Beitrag von phoenixx4000 » 17.10.2009, 03:02

elo22 hat geschrieben:
phoenixx4000 hat geschrieben:Schon merkwürdig, daß der UM-Techniker die Steckdose nicht selber gesetzt hat.
Das ist vollkommen in Ordnung. Nur beim EVU/VNB eingetragene Elektroinstallationsfirmen dürfen da ran.
1.) Da hab ich als gelernter Elektroinstallateur eh keine Verträge mit, da ich die installieren darf.
2.) Es gab mal eine Sonderregelung bezüglich RFT's die durften mal eine Steckdose zur nächstgelegenen Abzweigdose installieren.

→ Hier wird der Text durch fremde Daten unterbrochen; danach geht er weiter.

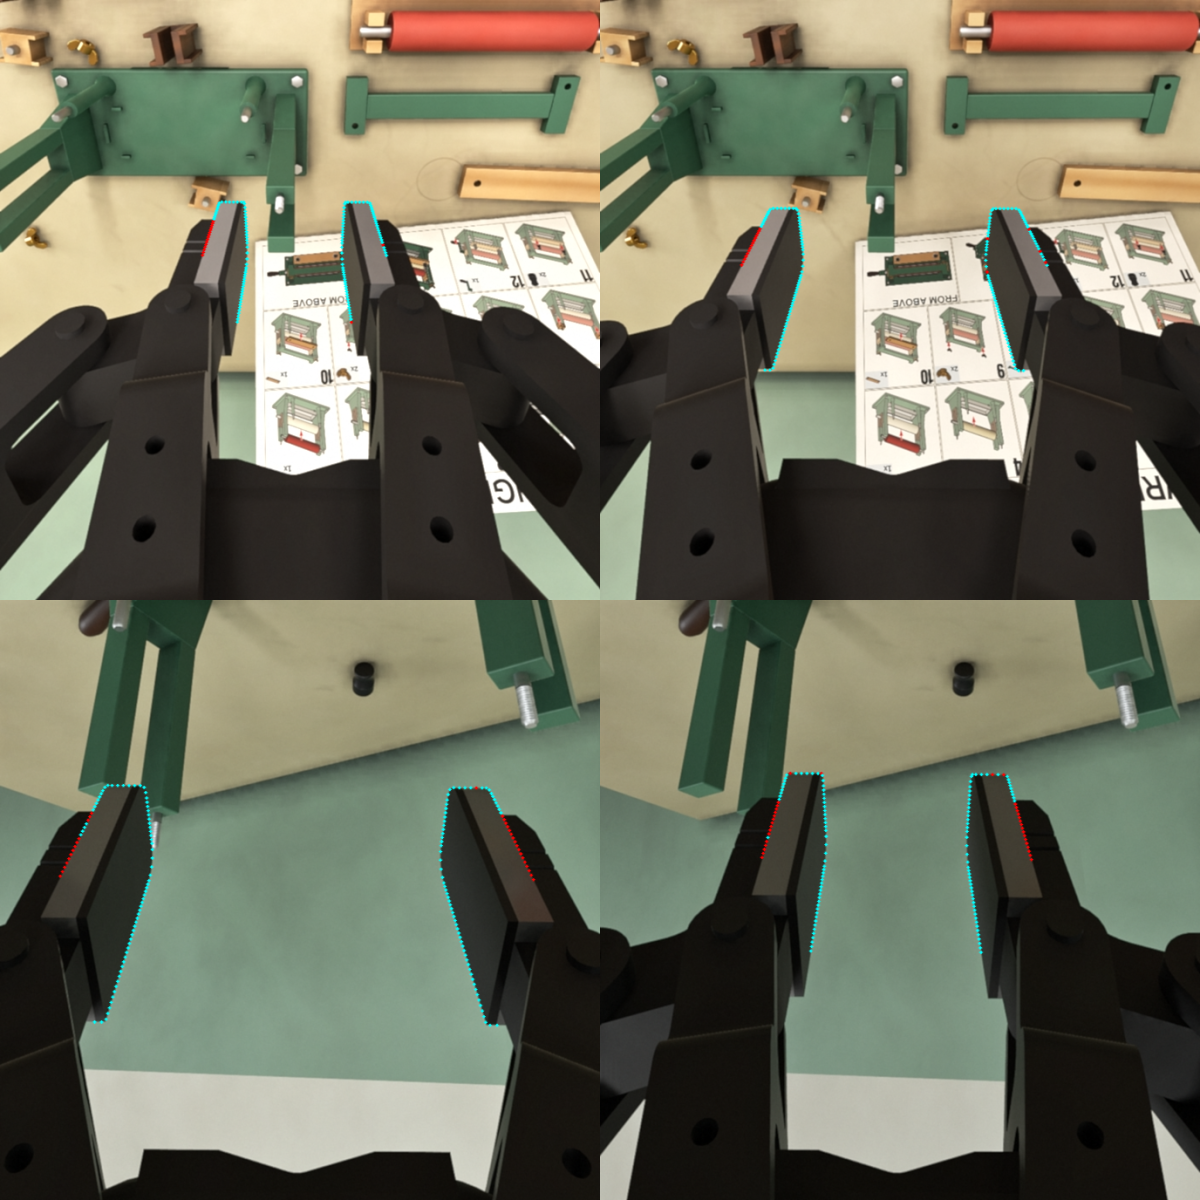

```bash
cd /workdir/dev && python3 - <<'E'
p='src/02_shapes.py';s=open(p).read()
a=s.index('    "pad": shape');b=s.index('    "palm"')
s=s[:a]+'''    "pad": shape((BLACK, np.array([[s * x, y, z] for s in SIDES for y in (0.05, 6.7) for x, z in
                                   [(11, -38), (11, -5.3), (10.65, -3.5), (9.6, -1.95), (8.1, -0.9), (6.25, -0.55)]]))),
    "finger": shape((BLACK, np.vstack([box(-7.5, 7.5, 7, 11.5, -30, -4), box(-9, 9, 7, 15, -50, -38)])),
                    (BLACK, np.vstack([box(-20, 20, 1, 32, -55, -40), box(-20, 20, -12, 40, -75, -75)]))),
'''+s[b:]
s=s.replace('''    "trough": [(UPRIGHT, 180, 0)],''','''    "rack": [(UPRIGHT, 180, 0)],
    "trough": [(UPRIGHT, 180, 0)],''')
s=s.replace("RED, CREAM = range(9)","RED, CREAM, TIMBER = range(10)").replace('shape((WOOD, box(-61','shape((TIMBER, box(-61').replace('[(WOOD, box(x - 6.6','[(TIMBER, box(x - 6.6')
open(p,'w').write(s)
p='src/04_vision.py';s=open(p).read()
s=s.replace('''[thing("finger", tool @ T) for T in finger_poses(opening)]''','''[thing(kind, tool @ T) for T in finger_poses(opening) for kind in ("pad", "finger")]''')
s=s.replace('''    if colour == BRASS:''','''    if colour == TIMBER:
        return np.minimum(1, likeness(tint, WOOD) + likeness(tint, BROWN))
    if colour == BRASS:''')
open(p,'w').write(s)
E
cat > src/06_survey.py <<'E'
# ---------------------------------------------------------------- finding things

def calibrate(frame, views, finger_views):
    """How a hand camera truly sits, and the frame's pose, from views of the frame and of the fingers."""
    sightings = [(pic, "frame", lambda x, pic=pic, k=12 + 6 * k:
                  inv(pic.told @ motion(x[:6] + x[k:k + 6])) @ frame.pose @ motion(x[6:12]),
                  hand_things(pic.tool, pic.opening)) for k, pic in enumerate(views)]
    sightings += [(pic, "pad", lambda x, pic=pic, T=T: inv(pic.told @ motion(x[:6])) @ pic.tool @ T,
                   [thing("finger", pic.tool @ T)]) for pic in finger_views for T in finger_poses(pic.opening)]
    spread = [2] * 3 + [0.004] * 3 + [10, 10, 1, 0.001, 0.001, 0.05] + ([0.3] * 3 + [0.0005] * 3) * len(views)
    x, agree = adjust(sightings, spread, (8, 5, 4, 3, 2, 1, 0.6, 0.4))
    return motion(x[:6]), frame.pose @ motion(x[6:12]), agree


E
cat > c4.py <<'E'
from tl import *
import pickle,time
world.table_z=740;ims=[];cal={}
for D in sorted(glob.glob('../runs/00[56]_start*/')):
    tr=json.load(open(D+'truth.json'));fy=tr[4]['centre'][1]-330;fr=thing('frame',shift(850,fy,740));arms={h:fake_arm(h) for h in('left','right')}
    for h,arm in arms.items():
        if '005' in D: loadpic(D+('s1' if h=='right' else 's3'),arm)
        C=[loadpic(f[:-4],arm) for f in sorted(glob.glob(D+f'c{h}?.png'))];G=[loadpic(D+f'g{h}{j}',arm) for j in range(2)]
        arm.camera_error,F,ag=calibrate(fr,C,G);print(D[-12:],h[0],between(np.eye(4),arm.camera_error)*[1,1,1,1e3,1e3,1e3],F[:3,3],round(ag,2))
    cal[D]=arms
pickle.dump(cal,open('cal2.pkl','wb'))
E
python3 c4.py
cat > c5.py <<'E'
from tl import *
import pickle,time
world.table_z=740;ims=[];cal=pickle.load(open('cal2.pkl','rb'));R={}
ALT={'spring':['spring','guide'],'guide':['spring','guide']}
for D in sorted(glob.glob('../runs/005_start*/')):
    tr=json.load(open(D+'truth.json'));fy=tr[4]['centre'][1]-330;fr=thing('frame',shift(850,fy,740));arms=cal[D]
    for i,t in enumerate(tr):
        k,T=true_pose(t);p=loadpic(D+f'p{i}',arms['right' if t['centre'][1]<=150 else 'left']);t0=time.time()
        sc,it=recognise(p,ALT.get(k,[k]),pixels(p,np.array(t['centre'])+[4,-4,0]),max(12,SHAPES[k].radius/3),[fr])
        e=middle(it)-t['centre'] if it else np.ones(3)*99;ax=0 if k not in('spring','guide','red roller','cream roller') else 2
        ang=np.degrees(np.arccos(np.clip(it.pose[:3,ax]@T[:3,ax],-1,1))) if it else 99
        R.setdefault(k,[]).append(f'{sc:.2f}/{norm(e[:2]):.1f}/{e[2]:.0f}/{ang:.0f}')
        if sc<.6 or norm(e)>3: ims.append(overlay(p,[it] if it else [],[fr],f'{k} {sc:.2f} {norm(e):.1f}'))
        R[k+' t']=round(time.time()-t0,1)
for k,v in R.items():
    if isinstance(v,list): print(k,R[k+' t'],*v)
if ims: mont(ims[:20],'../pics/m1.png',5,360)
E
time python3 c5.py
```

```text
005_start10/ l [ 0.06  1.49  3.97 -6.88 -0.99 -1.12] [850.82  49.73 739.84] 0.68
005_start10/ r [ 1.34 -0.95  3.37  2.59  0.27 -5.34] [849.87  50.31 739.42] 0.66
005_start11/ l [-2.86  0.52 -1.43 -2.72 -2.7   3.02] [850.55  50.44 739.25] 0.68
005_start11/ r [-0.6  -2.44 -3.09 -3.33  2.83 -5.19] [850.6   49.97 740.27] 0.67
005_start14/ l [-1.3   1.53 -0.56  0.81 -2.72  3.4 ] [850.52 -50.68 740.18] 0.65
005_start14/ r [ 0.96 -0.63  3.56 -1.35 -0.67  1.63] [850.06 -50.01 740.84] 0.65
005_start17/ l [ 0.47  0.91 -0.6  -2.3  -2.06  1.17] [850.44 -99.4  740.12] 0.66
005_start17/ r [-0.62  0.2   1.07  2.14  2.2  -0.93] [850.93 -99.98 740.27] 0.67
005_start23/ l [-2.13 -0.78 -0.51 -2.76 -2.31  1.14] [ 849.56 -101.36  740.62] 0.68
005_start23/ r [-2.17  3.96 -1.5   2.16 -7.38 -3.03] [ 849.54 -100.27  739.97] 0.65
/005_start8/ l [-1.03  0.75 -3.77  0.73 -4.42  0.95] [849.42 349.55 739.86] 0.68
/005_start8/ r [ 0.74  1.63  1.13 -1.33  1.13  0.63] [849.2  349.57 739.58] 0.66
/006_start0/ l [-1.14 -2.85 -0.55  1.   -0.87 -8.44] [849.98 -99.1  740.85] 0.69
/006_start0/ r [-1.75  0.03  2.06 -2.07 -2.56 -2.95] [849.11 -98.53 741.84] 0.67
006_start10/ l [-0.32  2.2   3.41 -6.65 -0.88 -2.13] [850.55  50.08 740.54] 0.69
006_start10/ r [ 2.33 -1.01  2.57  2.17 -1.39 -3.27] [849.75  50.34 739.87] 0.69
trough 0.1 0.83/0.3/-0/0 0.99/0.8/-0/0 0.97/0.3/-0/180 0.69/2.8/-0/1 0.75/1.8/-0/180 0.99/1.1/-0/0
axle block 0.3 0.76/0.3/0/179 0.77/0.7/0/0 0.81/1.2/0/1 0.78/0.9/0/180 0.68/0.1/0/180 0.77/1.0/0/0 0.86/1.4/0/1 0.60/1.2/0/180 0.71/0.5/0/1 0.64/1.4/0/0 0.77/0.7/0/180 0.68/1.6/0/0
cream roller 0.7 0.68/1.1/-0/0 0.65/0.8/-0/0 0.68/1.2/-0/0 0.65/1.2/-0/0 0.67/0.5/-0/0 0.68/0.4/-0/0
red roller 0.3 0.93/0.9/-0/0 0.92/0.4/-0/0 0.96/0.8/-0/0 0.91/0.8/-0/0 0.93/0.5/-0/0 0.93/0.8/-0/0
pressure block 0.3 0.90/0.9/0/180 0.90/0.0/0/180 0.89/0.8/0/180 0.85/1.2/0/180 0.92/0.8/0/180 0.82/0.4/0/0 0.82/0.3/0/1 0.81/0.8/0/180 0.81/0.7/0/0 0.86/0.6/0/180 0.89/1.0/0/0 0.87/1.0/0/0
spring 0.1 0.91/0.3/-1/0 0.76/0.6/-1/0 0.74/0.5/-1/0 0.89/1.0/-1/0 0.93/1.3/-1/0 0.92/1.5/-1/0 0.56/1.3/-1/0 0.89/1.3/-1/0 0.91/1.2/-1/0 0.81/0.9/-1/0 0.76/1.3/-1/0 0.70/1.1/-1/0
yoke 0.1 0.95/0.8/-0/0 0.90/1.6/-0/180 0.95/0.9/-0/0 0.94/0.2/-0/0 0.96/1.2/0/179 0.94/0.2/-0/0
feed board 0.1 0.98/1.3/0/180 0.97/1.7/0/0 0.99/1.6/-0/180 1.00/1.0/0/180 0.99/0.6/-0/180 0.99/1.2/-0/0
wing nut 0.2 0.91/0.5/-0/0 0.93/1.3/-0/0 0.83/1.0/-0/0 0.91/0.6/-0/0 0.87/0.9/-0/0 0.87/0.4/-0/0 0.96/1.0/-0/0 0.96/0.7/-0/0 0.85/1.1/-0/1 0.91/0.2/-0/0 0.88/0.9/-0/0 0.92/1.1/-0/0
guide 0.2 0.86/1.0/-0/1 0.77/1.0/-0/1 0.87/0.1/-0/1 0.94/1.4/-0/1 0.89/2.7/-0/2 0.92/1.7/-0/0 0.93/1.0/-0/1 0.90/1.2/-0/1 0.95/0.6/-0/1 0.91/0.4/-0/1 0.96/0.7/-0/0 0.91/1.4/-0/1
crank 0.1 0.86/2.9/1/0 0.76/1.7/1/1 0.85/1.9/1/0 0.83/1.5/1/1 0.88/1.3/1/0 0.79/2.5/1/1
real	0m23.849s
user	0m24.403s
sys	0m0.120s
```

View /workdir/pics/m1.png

Prinzipiell geht mir das eh am A.... vorbei, da ich z.Z. nicht für UM oder dergleichen fahre.
elo22 hat geschrieben:
phoenixx4000 hat geschrieben:Und wo im Keller ein Lichtschalter und eine Abzweigdose ist kann man in der Regel auch eine Steckdose montieren.
Absolutes NoNo. Jede Installation muss durch VDE Messung überprüft werden.
Das die Installierte Steckdose auf Betriebssicherheit geprüft werden muss ist selbstredend.
elo22 hat geschrieben:
phoenixx4000 hat geschrieben:Einen FI-Schalter kann ich mir nicht unbedingt vorstellen, daß der den Setzen muss.
Doch seit Februar keine (Laien)Steckdose bis 20 A ohne 30 mA RCD.

Lutz
FI-Schalter sind nur dann zu setzen, sofern keiner vorhanden ist !! (Trifft alledings meist nur in Altbauten zu.)
Es ist nicht notwendig in einer Anlage mit vorhandenem RCD einen zusätzlichen für den UM Verstärker zu verbauen !!!!
Diese Aussage wirst Du in keiner VDE-Vorschrift finden.
Hier trifft deine Aussage sicherlich zu, daß die Anlage durch einen Elektrofachbetrieb umgerüstet werden müsste.
Ich gehe mal davon aus, daß hier wohl eher ein Leitungsschutzschalter (Sicherung) gemeint ist und die Steckdose, die mit 20 Ampere Abgesichert werden darf, die musst Du mir erst mal zeigen. Eine normale SchuKo Steckdose darf maximal mit 16 A vorgesichert werden!